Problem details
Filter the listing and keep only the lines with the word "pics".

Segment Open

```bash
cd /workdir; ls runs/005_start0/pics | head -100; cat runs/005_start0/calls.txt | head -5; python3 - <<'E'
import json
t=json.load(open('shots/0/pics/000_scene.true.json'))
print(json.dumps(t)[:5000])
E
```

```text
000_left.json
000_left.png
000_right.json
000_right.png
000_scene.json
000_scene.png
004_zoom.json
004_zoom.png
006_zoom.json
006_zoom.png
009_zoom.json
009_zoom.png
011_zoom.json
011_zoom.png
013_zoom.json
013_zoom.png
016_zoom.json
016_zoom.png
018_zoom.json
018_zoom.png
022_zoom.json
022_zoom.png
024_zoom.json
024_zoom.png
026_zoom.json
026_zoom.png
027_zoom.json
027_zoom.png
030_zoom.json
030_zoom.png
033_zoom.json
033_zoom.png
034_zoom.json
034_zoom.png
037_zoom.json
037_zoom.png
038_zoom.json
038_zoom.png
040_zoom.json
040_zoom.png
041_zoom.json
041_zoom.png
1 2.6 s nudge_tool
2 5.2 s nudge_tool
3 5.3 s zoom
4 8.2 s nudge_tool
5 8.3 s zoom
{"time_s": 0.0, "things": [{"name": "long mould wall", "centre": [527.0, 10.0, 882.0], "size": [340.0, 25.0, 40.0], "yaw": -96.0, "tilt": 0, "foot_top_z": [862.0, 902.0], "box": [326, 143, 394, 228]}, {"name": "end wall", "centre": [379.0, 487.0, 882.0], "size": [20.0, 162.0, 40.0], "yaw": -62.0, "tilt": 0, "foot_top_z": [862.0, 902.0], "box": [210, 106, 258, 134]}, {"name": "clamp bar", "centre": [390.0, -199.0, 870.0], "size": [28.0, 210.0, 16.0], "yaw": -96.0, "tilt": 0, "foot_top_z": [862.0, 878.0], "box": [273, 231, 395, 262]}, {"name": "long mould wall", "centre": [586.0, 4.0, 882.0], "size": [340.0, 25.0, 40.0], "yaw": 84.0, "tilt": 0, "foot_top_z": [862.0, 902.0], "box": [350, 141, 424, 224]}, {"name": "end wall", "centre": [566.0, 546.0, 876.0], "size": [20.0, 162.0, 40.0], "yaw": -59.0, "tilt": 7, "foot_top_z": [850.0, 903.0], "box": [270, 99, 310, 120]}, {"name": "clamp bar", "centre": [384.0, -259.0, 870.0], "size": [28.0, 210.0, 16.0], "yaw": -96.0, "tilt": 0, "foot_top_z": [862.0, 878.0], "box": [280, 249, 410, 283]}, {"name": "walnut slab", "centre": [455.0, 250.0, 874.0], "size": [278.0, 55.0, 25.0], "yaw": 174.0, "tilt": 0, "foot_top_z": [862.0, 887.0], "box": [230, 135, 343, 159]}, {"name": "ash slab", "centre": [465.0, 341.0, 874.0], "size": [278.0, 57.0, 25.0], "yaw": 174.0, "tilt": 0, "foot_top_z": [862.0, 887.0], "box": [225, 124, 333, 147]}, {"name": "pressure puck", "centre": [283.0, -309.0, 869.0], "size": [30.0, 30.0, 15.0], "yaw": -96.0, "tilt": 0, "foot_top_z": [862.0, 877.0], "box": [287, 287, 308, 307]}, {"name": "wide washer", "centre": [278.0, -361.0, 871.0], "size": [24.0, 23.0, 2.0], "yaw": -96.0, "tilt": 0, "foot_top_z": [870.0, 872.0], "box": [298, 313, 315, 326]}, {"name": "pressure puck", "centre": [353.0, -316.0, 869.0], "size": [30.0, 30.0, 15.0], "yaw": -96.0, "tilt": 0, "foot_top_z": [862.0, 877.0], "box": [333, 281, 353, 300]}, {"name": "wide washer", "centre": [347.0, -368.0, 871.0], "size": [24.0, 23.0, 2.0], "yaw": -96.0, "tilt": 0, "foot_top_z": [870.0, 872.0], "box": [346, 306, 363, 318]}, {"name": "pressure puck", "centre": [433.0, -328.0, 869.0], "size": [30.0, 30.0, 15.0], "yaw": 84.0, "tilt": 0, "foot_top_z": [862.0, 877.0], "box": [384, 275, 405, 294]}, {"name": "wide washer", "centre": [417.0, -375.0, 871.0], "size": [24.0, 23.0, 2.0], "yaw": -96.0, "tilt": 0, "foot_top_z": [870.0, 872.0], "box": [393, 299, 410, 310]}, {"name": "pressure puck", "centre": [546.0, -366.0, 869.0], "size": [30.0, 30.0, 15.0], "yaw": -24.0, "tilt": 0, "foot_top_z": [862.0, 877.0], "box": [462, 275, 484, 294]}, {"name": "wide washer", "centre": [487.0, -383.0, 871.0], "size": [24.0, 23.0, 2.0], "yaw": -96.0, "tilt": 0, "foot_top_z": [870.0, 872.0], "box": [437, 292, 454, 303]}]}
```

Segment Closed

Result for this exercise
cd /workdir; ls runs/005_start0/pics | head -100; cat runs/005_start0/calls.txt | head -5; python3 - <<'E'
t=json.load(open('shots/0/pics/000_scene.true.json'))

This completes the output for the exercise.